Well I was in for a shock. At home we ate our cereal first, then hot stuff, such as baked beans on toast, or fishcakes. I sat down at Alice’s table and waited for my breakfast to arrive. She wasted time asking me how everyone was at home and if I was missing her. I just wished she’d hurry up; I was starving. Finally she brought it out and I grabbed my spoon in readiness.
What!
Where was my cereal? In front of me was a plate. Not a bowl, but a plate! I looked at the crisp slice of toast dripping with butter and honey.
It wasn’t right at all, but I was so tempted. Pushing my confusion aside I stuffed the warm food in my mouth. Mmmm. Crisp on the outside and light and fluffy on the inside. Just how I liked it.
Alice may not do things the same way as Mum, but she knew how to make good toast!
I wish I hadn’t cared so much about that toast and had told her that I missed her. But I didn’t know then that I wouldn’t see her again for a very long time.
As a six-year-old, I wasn’t told what was going on. I just had a sense that things were not quite right in our house. What happened was discussed by a committee of male priests behind closed doors. But what I can say is this.

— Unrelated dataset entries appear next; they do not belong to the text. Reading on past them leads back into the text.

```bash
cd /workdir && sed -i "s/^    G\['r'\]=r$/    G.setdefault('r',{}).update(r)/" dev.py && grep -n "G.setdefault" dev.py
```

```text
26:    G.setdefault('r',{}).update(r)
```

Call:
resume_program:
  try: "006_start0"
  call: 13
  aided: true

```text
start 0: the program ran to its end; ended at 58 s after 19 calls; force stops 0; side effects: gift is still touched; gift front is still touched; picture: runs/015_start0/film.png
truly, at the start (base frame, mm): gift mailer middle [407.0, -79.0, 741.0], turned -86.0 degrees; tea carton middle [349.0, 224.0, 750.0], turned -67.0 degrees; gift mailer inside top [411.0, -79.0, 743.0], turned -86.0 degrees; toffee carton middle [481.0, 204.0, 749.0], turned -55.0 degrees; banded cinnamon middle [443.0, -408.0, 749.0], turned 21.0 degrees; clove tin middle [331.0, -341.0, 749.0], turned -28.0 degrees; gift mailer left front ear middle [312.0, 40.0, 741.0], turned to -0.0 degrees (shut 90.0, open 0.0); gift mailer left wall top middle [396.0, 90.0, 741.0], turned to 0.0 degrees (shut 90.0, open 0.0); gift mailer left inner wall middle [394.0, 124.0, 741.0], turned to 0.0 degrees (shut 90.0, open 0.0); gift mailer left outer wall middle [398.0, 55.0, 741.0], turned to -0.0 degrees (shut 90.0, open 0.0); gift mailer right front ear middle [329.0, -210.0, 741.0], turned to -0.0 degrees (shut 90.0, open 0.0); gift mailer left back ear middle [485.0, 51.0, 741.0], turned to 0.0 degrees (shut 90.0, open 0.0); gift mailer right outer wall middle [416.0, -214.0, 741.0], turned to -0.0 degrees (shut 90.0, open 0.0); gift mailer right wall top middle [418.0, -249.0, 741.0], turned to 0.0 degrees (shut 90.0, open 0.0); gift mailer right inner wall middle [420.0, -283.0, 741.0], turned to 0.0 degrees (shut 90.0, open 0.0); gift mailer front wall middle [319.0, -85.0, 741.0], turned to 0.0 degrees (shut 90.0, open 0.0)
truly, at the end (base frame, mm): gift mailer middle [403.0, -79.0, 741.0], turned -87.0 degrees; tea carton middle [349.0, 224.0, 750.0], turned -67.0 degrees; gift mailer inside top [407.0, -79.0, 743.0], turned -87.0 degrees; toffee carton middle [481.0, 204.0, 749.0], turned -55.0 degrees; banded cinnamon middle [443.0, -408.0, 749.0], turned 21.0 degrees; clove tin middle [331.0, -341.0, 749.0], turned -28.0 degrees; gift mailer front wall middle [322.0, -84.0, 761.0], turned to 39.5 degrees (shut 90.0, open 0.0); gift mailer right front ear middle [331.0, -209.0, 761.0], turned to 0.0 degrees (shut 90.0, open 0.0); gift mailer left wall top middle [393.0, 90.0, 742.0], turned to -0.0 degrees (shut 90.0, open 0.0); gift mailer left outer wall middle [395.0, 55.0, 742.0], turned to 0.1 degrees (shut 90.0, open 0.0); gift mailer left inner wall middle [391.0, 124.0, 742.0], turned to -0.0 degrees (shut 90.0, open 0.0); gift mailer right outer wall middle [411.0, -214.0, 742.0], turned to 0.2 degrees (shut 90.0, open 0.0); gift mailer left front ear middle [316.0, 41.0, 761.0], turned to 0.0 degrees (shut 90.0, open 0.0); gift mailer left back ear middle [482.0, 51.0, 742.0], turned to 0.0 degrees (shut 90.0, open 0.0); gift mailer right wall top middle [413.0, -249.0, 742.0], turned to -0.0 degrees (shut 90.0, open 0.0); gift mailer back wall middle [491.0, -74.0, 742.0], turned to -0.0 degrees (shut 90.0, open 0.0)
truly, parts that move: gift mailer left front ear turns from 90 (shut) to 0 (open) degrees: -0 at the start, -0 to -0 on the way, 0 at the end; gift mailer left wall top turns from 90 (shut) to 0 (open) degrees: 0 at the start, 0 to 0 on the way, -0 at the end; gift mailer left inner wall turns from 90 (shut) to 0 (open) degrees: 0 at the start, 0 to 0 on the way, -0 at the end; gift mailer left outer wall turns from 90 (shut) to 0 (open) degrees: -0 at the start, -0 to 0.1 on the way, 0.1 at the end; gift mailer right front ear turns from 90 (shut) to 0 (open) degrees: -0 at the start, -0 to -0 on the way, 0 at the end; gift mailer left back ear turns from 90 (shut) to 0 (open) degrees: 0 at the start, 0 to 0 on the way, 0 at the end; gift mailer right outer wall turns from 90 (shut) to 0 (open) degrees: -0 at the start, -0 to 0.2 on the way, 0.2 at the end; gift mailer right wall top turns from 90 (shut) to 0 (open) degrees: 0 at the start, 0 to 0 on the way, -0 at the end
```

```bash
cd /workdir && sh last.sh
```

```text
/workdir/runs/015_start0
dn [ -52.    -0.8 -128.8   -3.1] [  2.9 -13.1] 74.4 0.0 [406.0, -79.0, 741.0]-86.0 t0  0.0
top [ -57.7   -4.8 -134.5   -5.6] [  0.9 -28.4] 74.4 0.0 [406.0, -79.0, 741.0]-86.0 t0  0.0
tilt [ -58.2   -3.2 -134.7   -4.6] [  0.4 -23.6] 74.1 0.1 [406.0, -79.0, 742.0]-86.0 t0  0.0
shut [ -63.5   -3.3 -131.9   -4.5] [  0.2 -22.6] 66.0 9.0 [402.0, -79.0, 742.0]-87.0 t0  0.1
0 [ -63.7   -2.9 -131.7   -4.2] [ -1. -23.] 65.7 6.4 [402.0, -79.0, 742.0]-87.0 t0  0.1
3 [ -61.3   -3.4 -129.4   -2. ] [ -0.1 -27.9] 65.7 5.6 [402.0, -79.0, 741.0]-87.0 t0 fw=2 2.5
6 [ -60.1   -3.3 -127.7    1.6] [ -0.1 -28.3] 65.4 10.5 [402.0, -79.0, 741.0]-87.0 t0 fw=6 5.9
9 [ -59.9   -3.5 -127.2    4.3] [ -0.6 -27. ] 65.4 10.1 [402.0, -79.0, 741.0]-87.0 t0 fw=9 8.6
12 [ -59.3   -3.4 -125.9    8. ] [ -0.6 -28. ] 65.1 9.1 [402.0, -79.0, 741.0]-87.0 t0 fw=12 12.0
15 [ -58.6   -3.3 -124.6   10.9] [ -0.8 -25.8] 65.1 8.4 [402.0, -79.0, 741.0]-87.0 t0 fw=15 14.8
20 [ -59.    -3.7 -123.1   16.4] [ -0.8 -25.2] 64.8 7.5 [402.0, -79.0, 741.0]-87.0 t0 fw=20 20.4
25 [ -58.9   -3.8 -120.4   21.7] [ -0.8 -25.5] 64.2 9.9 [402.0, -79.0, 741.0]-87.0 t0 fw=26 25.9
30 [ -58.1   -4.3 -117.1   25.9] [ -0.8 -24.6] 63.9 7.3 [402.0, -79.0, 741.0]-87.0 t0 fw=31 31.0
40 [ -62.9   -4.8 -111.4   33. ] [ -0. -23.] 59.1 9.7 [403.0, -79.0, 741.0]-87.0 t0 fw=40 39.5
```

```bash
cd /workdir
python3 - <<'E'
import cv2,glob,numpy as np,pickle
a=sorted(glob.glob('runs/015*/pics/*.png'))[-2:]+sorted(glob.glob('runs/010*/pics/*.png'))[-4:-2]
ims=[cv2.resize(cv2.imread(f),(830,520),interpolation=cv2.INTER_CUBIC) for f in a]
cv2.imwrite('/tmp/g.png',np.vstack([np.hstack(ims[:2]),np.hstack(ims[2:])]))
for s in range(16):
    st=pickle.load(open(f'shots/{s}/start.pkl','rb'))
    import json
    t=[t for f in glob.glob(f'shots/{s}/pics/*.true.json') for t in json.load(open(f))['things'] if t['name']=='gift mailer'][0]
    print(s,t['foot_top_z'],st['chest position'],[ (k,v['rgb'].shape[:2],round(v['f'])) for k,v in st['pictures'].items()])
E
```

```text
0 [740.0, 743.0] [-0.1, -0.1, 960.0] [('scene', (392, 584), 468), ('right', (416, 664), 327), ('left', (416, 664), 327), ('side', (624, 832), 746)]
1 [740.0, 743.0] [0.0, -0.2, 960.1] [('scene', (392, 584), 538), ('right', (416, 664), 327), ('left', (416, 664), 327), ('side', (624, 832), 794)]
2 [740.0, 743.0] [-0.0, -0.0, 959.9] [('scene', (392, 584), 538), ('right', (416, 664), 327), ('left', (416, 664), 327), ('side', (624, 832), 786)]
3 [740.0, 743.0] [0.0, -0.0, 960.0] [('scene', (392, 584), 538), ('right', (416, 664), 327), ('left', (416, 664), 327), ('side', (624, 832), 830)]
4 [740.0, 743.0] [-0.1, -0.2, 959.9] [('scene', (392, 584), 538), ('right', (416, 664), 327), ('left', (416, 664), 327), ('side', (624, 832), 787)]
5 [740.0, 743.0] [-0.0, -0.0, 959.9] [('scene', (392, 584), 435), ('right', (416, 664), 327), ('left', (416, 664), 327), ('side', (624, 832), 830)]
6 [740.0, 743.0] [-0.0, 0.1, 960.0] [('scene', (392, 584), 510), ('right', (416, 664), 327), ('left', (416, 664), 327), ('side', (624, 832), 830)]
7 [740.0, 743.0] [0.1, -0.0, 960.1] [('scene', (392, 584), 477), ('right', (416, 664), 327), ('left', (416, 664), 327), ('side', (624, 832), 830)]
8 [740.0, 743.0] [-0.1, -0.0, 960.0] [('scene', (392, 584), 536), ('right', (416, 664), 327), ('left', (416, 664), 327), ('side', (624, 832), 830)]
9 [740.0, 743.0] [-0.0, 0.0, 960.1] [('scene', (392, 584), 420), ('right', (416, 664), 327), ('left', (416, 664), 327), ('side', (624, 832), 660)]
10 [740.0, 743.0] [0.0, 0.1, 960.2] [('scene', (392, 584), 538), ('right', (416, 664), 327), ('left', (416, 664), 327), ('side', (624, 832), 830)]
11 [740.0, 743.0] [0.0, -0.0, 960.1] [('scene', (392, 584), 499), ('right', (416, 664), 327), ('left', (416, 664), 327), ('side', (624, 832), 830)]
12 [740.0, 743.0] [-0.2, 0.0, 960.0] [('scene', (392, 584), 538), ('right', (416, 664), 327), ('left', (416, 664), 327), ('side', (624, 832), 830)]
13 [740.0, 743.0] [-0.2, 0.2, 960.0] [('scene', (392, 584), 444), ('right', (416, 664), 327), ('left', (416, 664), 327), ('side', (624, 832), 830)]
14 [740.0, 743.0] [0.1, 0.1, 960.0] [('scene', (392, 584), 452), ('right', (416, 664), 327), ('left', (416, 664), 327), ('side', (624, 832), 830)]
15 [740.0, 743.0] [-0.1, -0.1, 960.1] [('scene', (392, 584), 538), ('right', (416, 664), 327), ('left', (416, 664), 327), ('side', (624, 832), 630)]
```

Radio and recorded music, which might expose us to worldly influences, were banned, so the first job my dad did when he bought a car was take out the radio-cassette player and store it away in a drawer, to put back in if he ever sold the vehicle. My brother was not like my dad. He bought a Fiat Strada when he was eighteen and didn’t remove the radio. He just wanted to do what other teenagers did. Someone in the Fellowship noticed and accusations of sinful behaviour were made. Mum looked under Victor’s bed, found some music cassettes and threw them out.
If only that had been the end of it, but it wasn’t. There were further accusations, including something about a deliberate car crash outside a meeting room, and a trip to the cinema. I don’t know what was true and what was not, but it didn’t really matter. Mum and Dad thought that the priests were just looking for a reason to punish them, and Victor was the scapegoat. Mum and Dad were considered troublemakers themselves, speaking up about things they thought were corrupt. It didn’t pay to question those in charge.
At the last meeting I ever went to, I stood outside in the car park with my friend Stelly – two little girls in their best dresses and matching headscarves among the hundred or so cars. We did not rush about as we usually did. I looked at her. She was perfect: a good Fellowship girl.
‘It’s going to happen, isn’t it?’ I asked.
‘Lindsey, you are not going to be “shut up”,’ she replied. ‘You’re just not.’
She sounded so sure.
I never saw her again.
‘Bastards!’ Samantha shouted. We were supposed to be in bed but the pair of us were sitting at the top of the stairs, leaning forward, craning our necks to peek down through the gaps in the banisters and get a good look into the hallway. Her profanity must have been heard, but no one looked up.